The bakanae disease is caused by F. fujikuroi Nirenberg but some other species of Fusarium such as F. proliferatum (Mats.) Nirenberg and Fusarium verticillioides (Sacc.) Nirenberg are also found to be associated with this disease (Amoah et al. 1995; Desjardins et al. 2000). Gibberella fujikuroi Sawada is sexual stage for species of genus Fusarium under the Liseola section (O’Donnell et al. 1998; Leslie and Summerell 2006). The pathogen Gibberella fujikuroi is filamentous fungi which comes under Phylum Ascomycota of Fungi kingdom. The fungi belong to class Sordariomycetes, Hypocreales Order and Nectriaceae family. The pathogen is known to produce ascus and ascospores. The pathogen is known to produce mycelium of white colour. Generally sporodochia are not produced but if present they are pale orange in colour. Asci are produced under perithecia or ascocarps with oval to spherical shape and a size of 250–330 × 220–280 µm. Asci are 4–8 spored piston shaped cylindrical with a size of 90–102 × 7–9 µm. The pathogen is known to have both macro and micro conidiophores bearing macro and micro conidia, respectively. Three to five septate apically tapered and slightly slender macroconidia and 0–1 septate oval or club shaped with flattened base microconidia are produced by the pathogen. Polyphialides produces false heads which after proliferation forms monophialides, and chlamydospores are not formed (Leslie and Summerell 2006).

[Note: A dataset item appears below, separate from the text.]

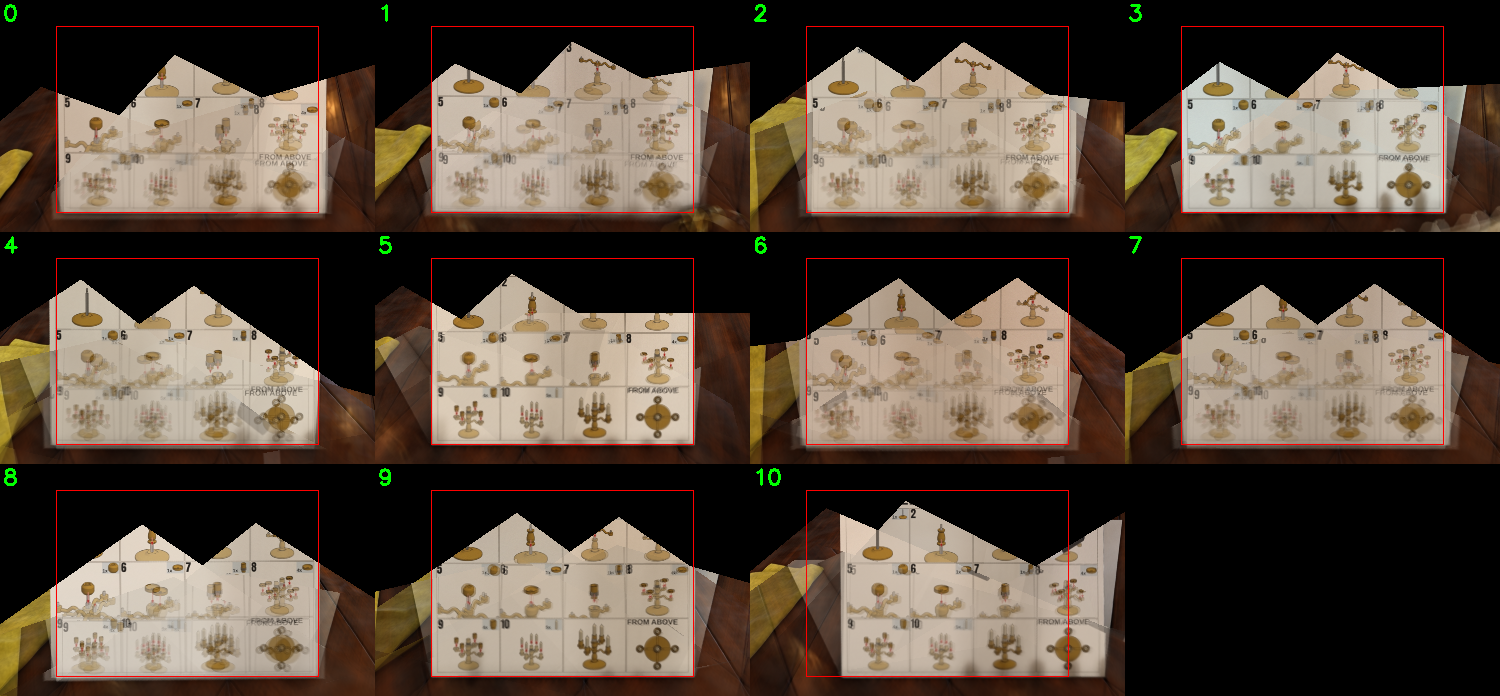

The disease is known to be caused by species of Gibberella fujikuroi species complex which is divided into 10 different fully fertile mating populations (MP A-J) (Kvas et al. 2009; Bashyal et al. 2012). Three different mating populations (A, C and D) from Gibberella fujikuroi species complex are associated with the bakanae disease in rice. The conidial stage of MP-A is F. verticillioides, of MP-C is F. fujikuroi and conidial stage for MP-D is F. proliferatum (Amoah et al. 1995; Desjardins et al. 2000). Hseieh et al. (1977) first identified Mating population C (MP-C) from the strains of pathogen infecting rice in Taiwan. In Italy also this mating population has been discovered to be associated with the bakanae disease (Amatulli et al. 2010). Two mating populations A and D were isolated from the rice plant infected with bakanae disease from Australia, USA and Africa, whereas, MP-D has been identified from bakanae infected rice of Asia (Amoah et al. 1995; Desjardins et al. 1997). Among all the species associated with the bakanae disease of rice, F. fujikuroi has been found most abundant and most virulent by most of the researchers in their studies all around the world (Nancy 2002; Zainudin and Salleh 2010; Zainudin et al. 2008a, b; Amatulli et al. 2010; Bashyal et al. 2016a). On the other hand, some other Fusarium spp. namely, F. andiyazi, F. moniliforme, F. subglutinans and F. sacchari have been identified to be related with bakanae disease from different rice growing nations by various researchers like India, Bangladesh, Malaysia, Nepal, Pakistan, Italy, Indonesia and Iran (Bashyal and Aggarwal 2013; Quazi et al. 2013; Khokhar 1990; Desjardins et al. 2000; Pra et al. 2010; Saremi and Farrokhi 2004; Wulff et al. 2010; Zainudin et al. 2008a, b).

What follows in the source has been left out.